Are Random Forests more powerful than generalized linear models? I have never used Random Forests, but I have read some about it. Until now I have used GLM/GAMLSS extensively.
I would like to know:


*

*What are the advantages that RF provides over GLM/GAMLSS?

*What are the disadvantages of using Random Forests?


I am starting this new study which has around 25 predictor variables, and I was wondering if I should check random forests.
One disadvantage that I could find: Random Forests, at least the popular applications, are non-updatable. Is this True? This is important for me as I will run this on some real-time data and would need to assimilate new information.
 A: You should try lots of models. The 'no free lunch' theorem states that there is no one best model - every situation is different. Logistic regression for example is desirable when it works because parameters are very interpretable.  Random forests are great because they can deal with very difficult patterns, but forget about interpreting them.  
The point is - never stick to just one approach. 
A: One point to consider is are you interested in making predictions or understanding associations and carrying out inference (confidence intervals around effects). Although random forests provide a variable-importance summary, this technique is primarily aimed at prediction; there is no inference. Many researchers think they are interested in making predictions, but often there is a mismatch with their goals. 
With that said, you can make predictions with glm and gamlss. You also have the flexibility of regression.
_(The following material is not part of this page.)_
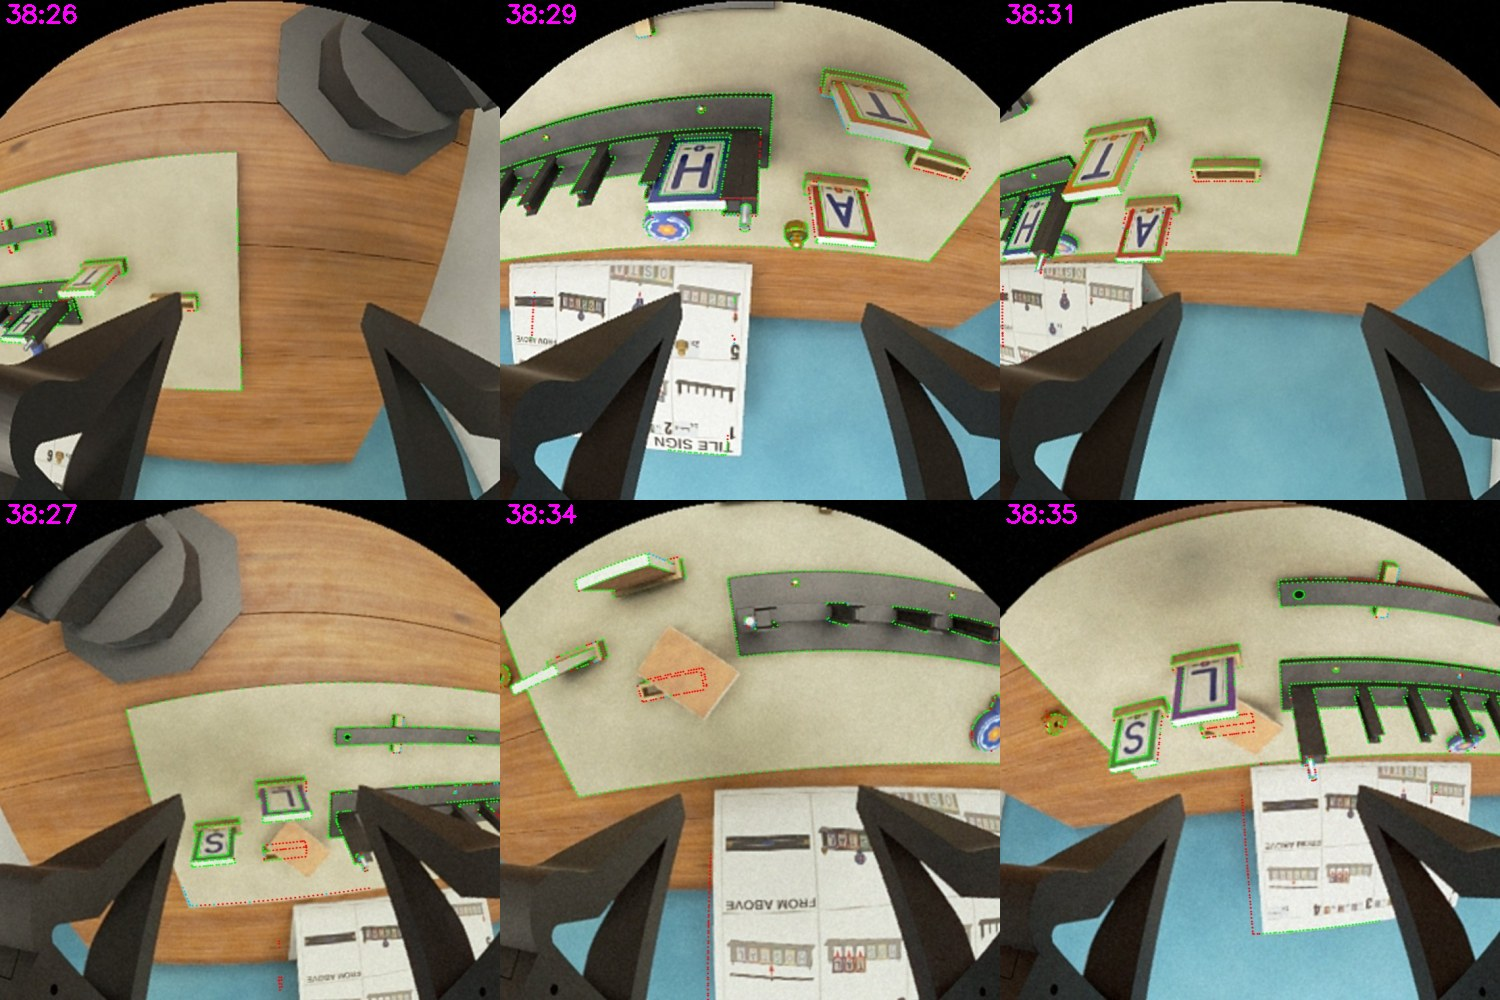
A benefit to the random forests is that you do not have to specify aspects such as interactions and because of this, it may discover patterns in your data. Further it handles the case where there are more predictors than observations. 
Still, there is evidence that techniques such as random forests do not use the data as efficiently as conventional techniques do. More research is needed.
I think both techniques are updatable in the same manner. 
Reference: 
van der Ploeg, T., Austin, P. C., & Steyerberg, E. W. (2014). Modern modelling techniques are data hungry: a simulation study for predicting dichotomous endpoints. BMC medical research methodology, 14(1), 137.
A: Let's have some simple examples to show the differences. Our example have a single independent variable x and a single dependent variable - either real y or categorical z:
x    y    z
...
0    0.01 A
1    1.98 A
2.01 4.02 B
2.99 6.01 B
...

One can see that y grows as x grows and that z=B for values of x grater than something around 1.5. That is an example when GLM and similar methods rock. It is easy to make good predictions for both y and z for a new value of x. For example, for x=0.5 you would predict y=1 and z=A ("You can understand the direct influence, and direction, of each variable" as @HEITZ wrote)
x    y    z
...
0    0.01 A
1    1.98 B
2.01 0    A
2.99 2.01 B
4    0    A
5.01 2.00 B
...

We can see a clear pattern in the data again, however GLM and similar methods cannot, the connection between x and y or z is not linear nor even additive. That is when other methods as random forests needs to be used. Prediction based on GLM for x=3 would be y=1 and more or less randomly z=A or z=B. However RF or similar methods can predict what we would expect: y=2 and z=B.
Generally I would do:


*

*Try GLM and similar, if they model the data well, use it, because you can understand the model well; if not

*Try other methods as RF (or neural networks, etc.)